The tension between Al-Kateb and Lim was highlighted by McHugh J in Re Woolley; Ex parte Applicants M276/2003.[2] Addressing the potential for ss 189(1) and 196(1) of the Migration Act to result in indefinite detention, McHugh J nevertheless said in Re Woolley:[3]

"In Lim, Brennan, Deane and Dawson JJ regarded the prescribed maximum time limit on detention for which the Act then provided as one element that rendered the Executive's powers of detention under the Act reasonably capable of being seen as necessary for the purpose of making and considering entry applications … No doubt cases may also arise where the connection between the alleged purpose of detention and the length of detention becomes so tenuous that it is not possible to find that the purpose of the detention is to enable visa applications to be processed pending the grant of a visa.
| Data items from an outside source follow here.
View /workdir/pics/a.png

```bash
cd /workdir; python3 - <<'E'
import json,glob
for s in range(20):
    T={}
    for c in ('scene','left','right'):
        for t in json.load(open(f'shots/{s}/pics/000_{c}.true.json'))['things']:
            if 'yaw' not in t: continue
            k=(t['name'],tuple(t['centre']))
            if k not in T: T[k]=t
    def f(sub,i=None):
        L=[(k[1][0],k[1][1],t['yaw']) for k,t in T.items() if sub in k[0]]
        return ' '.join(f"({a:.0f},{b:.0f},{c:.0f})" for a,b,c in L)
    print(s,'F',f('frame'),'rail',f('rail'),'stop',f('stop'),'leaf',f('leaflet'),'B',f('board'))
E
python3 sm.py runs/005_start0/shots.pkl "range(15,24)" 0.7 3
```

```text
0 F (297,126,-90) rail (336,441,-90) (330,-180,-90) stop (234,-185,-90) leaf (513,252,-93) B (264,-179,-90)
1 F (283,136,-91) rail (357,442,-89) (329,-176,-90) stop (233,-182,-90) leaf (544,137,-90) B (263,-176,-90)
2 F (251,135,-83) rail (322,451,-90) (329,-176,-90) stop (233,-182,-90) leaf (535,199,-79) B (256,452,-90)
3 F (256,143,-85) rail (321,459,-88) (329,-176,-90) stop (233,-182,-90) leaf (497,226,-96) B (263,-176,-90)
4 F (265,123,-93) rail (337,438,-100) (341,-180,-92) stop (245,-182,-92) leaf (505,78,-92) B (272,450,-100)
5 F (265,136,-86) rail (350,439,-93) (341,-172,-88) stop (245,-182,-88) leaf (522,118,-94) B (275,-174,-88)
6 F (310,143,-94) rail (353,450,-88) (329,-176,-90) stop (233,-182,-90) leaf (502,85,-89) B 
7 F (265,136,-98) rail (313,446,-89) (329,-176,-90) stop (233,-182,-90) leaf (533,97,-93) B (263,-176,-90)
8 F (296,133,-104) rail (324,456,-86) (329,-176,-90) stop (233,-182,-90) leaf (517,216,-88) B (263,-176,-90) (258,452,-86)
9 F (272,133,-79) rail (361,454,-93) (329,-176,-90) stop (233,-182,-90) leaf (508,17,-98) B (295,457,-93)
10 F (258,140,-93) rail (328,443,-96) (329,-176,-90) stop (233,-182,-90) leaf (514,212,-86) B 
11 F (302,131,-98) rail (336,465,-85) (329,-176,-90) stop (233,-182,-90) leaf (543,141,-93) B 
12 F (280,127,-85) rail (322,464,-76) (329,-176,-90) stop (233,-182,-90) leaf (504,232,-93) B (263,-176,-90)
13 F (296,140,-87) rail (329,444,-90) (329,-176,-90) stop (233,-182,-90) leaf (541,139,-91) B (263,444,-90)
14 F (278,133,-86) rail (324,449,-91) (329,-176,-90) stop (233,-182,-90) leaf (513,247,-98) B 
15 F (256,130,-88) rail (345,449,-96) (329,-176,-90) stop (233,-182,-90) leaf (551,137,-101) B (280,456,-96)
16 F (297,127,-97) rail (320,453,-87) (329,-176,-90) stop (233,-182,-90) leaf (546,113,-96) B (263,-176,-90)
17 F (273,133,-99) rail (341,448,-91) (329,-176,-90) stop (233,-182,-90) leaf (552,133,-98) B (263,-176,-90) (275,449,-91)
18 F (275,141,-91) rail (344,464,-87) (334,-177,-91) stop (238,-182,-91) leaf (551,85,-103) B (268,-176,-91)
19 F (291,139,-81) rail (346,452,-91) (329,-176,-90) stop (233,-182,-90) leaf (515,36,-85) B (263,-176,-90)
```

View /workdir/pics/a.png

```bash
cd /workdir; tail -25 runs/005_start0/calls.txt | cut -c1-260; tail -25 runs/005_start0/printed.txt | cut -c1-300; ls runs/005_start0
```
If the law in question has such a tenuous connection, the proper inference will ordinarily be that its purpose is punitive. The fact that the law may also have a non-punitive purpose will not save it from invalidity."


  1. (2004) 219 CLR 562 at 582–583 [39], [42], 584 [45], 648–649 [255]–[258], 649 [261]–[262], 650–651 [266]–[267], 658 [289], 659 [291].
  2. (2004) 225 CLR 1 at 23–32 [54]–[77].
  3. (2004) 225 CLR 1 at 36–37 [88].